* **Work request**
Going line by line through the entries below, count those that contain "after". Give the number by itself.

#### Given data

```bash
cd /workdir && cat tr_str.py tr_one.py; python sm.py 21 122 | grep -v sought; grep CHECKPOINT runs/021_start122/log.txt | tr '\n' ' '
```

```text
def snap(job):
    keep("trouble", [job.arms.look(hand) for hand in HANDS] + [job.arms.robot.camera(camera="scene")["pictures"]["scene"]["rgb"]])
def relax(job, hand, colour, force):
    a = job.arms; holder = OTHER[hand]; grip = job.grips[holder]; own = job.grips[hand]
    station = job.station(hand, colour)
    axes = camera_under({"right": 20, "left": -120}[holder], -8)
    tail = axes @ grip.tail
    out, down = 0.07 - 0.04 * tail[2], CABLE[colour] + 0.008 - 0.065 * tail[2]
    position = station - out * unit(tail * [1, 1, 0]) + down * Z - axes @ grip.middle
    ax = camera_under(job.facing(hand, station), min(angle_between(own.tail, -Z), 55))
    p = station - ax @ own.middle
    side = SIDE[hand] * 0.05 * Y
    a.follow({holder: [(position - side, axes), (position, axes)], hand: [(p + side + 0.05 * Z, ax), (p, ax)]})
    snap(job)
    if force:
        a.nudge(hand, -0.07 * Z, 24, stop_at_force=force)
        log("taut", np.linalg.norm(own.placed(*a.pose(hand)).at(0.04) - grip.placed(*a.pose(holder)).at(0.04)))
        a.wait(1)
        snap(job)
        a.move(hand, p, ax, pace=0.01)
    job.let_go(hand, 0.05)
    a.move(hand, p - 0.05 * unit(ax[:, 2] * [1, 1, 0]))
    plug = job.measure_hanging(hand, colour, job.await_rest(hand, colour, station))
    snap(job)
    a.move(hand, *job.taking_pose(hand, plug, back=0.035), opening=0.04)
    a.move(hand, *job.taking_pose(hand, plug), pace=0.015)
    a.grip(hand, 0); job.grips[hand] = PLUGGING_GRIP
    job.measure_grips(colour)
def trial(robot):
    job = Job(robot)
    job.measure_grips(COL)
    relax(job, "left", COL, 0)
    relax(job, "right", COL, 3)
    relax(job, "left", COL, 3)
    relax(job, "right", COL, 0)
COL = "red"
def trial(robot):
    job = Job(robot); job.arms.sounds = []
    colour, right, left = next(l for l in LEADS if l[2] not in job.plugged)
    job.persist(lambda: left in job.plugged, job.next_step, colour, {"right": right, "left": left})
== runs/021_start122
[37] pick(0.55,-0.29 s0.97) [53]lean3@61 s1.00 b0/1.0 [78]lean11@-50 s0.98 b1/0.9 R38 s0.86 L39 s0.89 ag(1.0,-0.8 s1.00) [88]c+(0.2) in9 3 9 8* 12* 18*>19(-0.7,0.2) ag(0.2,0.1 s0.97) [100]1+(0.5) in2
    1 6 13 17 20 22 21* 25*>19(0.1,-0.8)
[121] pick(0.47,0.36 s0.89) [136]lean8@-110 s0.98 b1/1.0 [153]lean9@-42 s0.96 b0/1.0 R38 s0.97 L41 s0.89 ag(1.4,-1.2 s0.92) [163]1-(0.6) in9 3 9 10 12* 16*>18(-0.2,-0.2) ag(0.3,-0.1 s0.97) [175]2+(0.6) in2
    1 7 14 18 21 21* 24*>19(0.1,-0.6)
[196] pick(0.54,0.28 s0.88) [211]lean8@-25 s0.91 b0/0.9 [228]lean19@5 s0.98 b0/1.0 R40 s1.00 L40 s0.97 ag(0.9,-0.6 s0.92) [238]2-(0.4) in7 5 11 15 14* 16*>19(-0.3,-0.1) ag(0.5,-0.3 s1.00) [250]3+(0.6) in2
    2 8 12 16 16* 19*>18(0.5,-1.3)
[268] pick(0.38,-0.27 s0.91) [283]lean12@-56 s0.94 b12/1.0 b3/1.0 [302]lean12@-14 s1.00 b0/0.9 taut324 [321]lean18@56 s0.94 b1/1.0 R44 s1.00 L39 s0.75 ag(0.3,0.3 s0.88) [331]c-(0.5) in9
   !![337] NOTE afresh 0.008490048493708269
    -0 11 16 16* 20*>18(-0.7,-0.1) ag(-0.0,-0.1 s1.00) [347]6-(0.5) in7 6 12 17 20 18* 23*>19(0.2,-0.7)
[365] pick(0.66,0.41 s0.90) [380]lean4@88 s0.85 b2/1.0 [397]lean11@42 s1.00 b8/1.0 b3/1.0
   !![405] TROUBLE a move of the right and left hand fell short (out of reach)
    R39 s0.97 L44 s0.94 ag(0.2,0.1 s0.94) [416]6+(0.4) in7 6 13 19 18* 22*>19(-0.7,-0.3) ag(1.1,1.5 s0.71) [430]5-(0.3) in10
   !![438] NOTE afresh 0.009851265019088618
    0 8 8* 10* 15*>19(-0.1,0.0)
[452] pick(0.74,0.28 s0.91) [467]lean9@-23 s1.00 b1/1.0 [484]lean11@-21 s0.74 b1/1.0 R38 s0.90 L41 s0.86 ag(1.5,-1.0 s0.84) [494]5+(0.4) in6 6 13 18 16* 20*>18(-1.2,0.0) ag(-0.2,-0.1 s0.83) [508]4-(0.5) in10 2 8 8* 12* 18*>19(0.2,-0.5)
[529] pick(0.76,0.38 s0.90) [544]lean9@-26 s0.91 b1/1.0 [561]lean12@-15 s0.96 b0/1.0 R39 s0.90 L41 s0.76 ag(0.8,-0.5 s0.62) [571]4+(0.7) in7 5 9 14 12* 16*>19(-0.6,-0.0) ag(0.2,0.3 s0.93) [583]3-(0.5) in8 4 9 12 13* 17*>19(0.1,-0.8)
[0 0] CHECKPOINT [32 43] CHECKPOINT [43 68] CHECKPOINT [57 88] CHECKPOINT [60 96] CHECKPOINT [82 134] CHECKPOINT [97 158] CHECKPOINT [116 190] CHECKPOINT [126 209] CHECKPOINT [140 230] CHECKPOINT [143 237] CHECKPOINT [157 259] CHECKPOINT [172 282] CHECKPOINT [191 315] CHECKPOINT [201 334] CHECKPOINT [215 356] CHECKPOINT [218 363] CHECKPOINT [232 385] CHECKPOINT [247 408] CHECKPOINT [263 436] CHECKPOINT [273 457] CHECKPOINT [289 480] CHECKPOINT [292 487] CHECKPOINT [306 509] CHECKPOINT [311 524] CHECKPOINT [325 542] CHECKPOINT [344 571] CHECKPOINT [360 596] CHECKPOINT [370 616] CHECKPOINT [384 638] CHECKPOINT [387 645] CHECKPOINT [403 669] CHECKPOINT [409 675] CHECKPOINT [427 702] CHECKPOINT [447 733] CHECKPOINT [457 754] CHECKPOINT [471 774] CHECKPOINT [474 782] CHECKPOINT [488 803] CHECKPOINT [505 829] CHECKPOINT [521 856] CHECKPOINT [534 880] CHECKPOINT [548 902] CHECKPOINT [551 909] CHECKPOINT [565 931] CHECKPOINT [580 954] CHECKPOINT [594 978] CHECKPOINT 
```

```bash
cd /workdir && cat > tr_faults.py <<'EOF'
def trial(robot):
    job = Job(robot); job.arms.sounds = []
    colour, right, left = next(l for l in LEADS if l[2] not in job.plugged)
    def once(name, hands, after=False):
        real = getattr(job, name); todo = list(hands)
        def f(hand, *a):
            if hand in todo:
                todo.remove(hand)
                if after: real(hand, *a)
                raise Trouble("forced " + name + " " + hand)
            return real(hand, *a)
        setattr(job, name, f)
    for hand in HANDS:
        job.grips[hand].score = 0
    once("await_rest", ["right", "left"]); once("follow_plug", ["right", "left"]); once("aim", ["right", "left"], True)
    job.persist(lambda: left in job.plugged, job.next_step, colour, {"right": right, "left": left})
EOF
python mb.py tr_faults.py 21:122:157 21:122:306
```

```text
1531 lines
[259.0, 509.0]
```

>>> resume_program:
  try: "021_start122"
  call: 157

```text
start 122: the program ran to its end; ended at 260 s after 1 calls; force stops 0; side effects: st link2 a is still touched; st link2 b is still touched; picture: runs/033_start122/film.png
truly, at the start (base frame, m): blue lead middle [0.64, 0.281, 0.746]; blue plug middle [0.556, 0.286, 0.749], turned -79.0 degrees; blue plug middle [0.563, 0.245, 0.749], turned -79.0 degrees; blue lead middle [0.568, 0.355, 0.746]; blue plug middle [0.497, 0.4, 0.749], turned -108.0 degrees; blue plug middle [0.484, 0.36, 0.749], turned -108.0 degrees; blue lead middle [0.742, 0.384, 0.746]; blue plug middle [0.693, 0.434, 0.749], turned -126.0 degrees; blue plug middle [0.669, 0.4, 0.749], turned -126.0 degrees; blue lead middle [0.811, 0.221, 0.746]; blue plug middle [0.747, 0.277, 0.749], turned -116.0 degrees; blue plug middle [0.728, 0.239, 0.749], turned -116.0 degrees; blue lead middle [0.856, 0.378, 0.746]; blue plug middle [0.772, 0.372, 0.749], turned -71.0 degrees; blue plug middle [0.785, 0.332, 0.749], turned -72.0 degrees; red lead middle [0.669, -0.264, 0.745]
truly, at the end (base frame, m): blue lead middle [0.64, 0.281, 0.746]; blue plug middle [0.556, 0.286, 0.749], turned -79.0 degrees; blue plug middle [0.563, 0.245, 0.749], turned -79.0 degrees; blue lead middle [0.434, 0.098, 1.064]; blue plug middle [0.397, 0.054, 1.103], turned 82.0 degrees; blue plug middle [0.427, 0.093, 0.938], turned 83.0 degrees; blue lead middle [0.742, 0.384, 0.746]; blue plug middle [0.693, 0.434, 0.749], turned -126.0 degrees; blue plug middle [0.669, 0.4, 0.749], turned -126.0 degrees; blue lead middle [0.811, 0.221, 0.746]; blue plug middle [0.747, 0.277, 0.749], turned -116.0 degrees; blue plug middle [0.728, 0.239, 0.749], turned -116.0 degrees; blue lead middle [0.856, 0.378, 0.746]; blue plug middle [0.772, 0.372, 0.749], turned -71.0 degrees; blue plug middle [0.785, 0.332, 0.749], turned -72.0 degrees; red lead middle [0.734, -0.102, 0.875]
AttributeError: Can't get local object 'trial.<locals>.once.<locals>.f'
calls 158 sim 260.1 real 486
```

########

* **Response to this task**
3